My only hope that maybe I didn't eat dog came after I'd lived there for a few months, and realized dogs are relatively special dishes. A restaurant across the street from me kept one in a cage on the side of the patio, which I'm pretty sure was eaten for a wedding. (It disappeared the same night as most of the fish in their tank). Having said that, the "american beefsteak" was definitely expensive compared to everything else on the menu, and was certainly a premium item.

It's true though that regular chicken in Vietnam is as gamey as duck, because it isn't hormone-fed and water filled. So maybe this was just beef. But I never had any other beef there that tasted like it.

I will explain the reasonings, but I hope that you don't have to read on and just believe my intuition that you really ate beef. This is better for your peace of mind I think :-)

- Dog meat is served in specific places, it's not something widely available (like you noticed in your reply). The place that serves it will usually have "Dog meat" in the name of the restaurant (in Vietnamese: "Thit cho")

- You mentioned sitting outside on "kindergarten-sized chair". This is what Vietnamese people call "quán vỉa hè" and not many of those places serve dog meat.

- You mentioned "a filet of ..." "a piece of meat" "a bit charred" and "red". Out of those 4 bits of information, only "a bit charred" makes sense for dog meat. But dog meat is always cooked into some special dishes, and never "filet" with just "one piece".

- If the menu was all in Vietnamese and only one item had English, saying "American Beefsteak" and being priced higher, then it would be a special cut of Beef aimed towards foreigners.

- "Gamey" "A bit stringy" "Tough" is exactly the words describing texture of Vietnamese beef, some specialty beef places will have this type of beef cut (remember, you're in a country where for most people the best way to eat beef is to have it diced thin stir-fried, cooked well done. people don't usually eat steaks.)

Keep in mind that:

- This varies a lot depending on the parts of the country where you visited. Since you did not specify where you ate this, I'm assuming Urban/City outskirts area, belonging to a Southern city/province or Northern city/province and am basing my intuition on this. If this happened in a very rural area or mountainous area, then my comments on dog meat being served in special places does not apply, but the comments about the meat you described still apply.

Some links to see:

- Some exotic cuts of beef in Vietnam: https://vinpearl.com/vi/bo-to-tay-ninh-va-12-dia-chi-thuong-... ( archive.today link: http://archive.today/Hr9DY )

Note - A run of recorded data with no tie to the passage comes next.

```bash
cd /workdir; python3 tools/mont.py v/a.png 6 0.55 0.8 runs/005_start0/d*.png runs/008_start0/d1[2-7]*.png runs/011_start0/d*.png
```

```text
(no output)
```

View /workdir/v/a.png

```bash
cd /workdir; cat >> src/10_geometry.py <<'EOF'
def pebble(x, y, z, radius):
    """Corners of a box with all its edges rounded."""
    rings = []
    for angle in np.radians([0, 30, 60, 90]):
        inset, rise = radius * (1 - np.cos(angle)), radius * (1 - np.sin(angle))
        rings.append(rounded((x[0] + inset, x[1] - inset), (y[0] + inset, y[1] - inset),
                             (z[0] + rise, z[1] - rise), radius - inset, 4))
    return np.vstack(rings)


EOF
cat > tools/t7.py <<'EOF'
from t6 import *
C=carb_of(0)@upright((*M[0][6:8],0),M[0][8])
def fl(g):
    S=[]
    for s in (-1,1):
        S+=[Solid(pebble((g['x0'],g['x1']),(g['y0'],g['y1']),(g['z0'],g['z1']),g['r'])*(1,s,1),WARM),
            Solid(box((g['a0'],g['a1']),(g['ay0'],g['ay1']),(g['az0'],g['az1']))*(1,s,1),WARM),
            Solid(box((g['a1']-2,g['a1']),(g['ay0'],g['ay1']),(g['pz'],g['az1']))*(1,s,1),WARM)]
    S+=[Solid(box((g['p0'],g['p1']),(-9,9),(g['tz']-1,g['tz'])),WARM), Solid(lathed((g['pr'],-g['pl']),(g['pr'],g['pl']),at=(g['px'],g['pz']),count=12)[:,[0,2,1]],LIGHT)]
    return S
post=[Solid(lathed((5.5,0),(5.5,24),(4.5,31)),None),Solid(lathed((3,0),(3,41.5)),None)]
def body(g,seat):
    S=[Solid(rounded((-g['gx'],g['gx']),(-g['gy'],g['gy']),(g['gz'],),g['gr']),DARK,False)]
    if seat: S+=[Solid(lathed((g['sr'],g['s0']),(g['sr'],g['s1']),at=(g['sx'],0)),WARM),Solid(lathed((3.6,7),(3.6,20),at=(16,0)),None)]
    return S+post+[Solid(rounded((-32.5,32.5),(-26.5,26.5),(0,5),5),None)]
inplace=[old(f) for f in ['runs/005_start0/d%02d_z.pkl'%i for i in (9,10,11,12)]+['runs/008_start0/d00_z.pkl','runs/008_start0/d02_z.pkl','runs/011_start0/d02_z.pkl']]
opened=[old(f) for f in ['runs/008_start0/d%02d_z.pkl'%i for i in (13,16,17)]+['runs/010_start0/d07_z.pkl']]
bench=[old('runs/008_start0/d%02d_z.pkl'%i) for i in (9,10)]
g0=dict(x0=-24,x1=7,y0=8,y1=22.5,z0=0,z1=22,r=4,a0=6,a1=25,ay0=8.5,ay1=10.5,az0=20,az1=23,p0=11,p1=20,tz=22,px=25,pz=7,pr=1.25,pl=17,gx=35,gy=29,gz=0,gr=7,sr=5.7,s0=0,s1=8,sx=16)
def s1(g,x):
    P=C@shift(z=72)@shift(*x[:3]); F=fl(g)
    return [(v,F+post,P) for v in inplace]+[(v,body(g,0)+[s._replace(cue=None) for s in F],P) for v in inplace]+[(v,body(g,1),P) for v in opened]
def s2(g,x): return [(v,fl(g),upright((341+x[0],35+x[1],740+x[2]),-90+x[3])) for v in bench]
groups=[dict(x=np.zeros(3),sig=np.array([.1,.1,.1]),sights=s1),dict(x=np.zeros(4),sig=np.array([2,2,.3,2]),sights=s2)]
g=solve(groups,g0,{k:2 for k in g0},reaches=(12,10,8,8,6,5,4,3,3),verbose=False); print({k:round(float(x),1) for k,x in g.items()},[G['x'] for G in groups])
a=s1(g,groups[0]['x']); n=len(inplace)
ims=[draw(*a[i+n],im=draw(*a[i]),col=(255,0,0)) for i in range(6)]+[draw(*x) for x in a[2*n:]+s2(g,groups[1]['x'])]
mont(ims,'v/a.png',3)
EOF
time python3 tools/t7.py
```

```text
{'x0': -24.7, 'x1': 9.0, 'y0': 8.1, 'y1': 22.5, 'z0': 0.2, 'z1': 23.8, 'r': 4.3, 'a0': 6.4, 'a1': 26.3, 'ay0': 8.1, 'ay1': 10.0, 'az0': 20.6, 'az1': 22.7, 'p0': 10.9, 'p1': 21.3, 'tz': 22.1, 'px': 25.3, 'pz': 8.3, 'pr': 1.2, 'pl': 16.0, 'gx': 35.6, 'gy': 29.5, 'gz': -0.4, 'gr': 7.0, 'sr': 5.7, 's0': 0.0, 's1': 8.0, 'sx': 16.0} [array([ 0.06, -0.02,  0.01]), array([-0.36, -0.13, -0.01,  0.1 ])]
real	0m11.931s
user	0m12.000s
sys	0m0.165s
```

- Dog meat page on Vietnamese Wikipedia (graphic images, beware): https://vi.wikipedia.org/wiki/Th%E1%BB%8Bt_ch%C3%B3 (some images from S.Korea and China mixed in, Vietnamese prepare their dogs differently)

Reminds me of a Chinese menu item that was translated into Korean as "서부 아프리카 원주민의 쓰라린 추위" (bitter coldness of indigenous Western Africans). Made rounds in the Korean internet some years ago.